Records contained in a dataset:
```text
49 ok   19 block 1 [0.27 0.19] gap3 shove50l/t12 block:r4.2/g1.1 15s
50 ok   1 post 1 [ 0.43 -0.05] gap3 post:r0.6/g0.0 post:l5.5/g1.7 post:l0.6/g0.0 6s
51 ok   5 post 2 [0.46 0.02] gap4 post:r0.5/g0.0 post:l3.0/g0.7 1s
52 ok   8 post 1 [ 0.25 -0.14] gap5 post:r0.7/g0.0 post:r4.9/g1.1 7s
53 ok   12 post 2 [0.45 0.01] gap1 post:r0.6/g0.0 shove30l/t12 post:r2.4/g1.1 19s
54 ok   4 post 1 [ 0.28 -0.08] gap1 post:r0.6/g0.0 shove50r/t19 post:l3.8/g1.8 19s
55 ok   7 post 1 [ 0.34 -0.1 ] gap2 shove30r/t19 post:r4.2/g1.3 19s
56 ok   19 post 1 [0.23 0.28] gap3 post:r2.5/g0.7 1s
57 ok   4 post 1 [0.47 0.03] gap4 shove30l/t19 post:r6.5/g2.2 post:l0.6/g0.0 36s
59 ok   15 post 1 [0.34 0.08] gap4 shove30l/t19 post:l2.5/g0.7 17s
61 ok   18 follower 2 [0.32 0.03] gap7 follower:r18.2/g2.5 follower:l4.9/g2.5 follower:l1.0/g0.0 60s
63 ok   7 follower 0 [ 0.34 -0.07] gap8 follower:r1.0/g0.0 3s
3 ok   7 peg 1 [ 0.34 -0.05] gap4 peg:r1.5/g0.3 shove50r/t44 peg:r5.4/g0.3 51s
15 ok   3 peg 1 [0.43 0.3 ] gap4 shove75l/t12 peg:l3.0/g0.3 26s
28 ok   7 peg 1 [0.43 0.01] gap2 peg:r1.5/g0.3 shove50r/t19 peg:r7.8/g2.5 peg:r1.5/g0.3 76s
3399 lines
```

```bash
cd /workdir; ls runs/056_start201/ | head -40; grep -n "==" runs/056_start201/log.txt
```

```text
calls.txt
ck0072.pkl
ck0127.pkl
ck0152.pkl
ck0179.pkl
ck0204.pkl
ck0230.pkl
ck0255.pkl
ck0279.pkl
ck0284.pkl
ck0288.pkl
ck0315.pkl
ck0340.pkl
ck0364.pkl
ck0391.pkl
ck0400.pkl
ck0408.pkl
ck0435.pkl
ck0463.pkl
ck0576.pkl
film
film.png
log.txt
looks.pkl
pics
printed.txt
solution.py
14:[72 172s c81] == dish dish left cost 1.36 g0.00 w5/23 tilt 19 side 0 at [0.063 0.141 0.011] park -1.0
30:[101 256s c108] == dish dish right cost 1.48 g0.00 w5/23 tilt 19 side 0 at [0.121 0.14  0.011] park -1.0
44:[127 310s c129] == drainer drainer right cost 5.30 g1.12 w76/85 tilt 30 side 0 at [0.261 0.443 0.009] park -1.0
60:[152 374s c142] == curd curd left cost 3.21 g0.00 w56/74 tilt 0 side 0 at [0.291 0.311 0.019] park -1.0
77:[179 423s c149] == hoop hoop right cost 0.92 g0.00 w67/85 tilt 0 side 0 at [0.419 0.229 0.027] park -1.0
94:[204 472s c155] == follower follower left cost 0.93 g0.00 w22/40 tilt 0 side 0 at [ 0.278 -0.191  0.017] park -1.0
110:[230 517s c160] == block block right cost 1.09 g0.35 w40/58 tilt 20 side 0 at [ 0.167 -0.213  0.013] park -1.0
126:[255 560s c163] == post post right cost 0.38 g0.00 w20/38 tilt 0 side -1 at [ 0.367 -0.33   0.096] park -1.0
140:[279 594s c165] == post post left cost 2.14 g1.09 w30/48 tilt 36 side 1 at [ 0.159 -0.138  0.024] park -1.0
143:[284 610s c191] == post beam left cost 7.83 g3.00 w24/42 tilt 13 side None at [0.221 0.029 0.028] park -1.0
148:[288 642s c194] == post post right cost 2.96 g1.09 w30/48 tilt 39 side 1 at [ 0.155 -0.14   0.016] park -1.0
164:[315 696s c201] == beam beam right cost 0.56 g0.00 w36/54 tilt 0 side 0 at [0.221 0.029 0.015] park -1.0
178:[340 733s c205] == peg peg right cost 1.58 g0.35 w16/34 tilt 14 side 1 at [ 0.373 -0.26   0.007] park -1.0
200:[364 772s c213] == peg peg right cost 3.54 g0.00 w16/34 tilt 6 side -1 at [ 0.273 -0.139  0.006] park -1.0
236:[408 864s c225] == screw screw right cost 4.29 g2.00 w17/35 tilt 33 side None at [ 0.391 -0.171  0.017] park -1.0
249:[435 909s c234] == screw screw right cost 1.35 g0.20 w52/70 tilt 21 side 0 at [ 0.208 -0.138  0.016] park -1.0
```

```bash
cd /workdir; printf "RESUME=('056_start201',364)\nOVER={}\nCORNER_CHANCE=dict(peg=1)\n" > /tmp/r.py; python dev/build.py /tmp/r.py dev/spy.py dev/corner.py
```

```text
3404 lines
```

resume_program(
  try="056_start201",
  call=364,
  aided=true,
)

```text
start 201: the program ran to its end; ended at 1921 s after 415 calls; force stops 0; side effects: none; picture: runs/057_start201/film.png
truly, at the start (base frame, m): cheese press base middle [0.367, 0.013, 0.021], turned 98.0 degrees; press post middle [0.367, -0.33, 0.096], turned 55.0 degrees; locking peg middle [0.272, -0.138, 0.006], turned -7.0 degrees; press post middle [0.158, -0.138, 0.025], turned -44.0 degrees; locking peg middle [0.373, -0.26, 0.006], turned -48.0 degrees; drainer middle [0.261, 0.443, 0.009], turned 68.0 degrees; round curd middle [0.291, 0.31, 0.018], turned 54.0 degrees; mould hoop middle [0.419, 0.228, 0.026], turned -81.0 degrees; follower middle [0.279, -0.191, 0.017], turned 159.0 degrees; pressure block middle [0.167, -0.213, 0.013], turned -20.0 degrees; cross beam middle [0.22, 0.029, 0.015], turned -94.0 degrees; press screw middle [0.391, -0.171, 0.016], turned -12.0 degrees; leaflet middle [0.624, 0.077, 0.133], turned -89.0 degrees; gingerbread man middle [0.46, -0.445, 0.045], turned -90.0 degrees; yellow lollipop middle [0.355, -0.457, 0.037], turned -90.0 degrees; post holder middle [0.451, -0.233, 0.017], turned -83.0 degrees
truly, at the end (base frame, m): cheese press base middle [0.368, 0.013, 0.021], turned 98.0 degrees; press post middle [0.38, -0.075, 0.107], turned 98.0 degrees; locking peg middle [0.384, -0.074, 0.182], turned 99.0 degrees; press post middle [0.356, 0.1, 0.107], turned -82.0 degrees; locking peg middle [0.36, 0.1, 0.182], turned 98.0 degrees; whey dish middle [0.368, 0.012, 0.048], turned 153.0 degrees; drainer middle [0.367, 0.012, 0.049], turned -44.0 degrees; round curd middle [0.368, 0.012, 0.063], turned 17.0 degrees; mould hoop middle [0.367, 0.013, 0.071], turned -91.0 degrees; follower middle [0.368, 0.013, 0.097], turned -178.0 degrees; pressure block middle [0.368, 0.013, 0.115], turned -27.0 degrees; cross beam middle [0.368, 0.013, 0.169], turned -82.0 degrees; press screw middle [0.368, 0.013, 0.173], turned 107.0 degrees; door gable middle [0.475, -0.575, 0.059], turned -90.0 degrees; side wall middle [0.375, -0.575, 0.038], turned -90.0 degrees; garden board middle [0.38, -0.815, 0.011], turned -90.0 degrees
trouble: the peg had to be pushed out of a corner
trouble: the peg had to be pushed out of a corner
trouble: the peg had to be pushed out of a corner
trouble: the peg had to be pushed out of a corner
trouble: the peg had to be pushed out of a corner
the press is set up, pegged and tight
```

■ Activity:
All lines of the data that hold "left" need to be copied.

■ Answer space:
14:[72 172s c81] == dish dish left cost 1.36 g0.00 w5/23 tilt 19 side 0 at [0.063 0.141 0.011] park -1.0
60:[152 374s c142] == curd curd left cost 3.21 g0.00 w56/74 tilt 0 side 0 at [0.291 0.311 0.019] park -1.0
94:[204 472s c155] == follower follower left cost 0.93 g0.00 w22/40 tilt 0 side 0 at [ 0.278 -0.191  0.017] park -1.0
140:[279 594s c165] == post post left cost 2.14 g1.09 w30/48 tilt 36 side 1 at [ 0.159 -0.138  0.024] park -1.0
143:[284 610s c191] == post beam left cost 7.83 g3.00 w24/42 tilt 13 side None at [0.221 0.029 0.028] park -1.0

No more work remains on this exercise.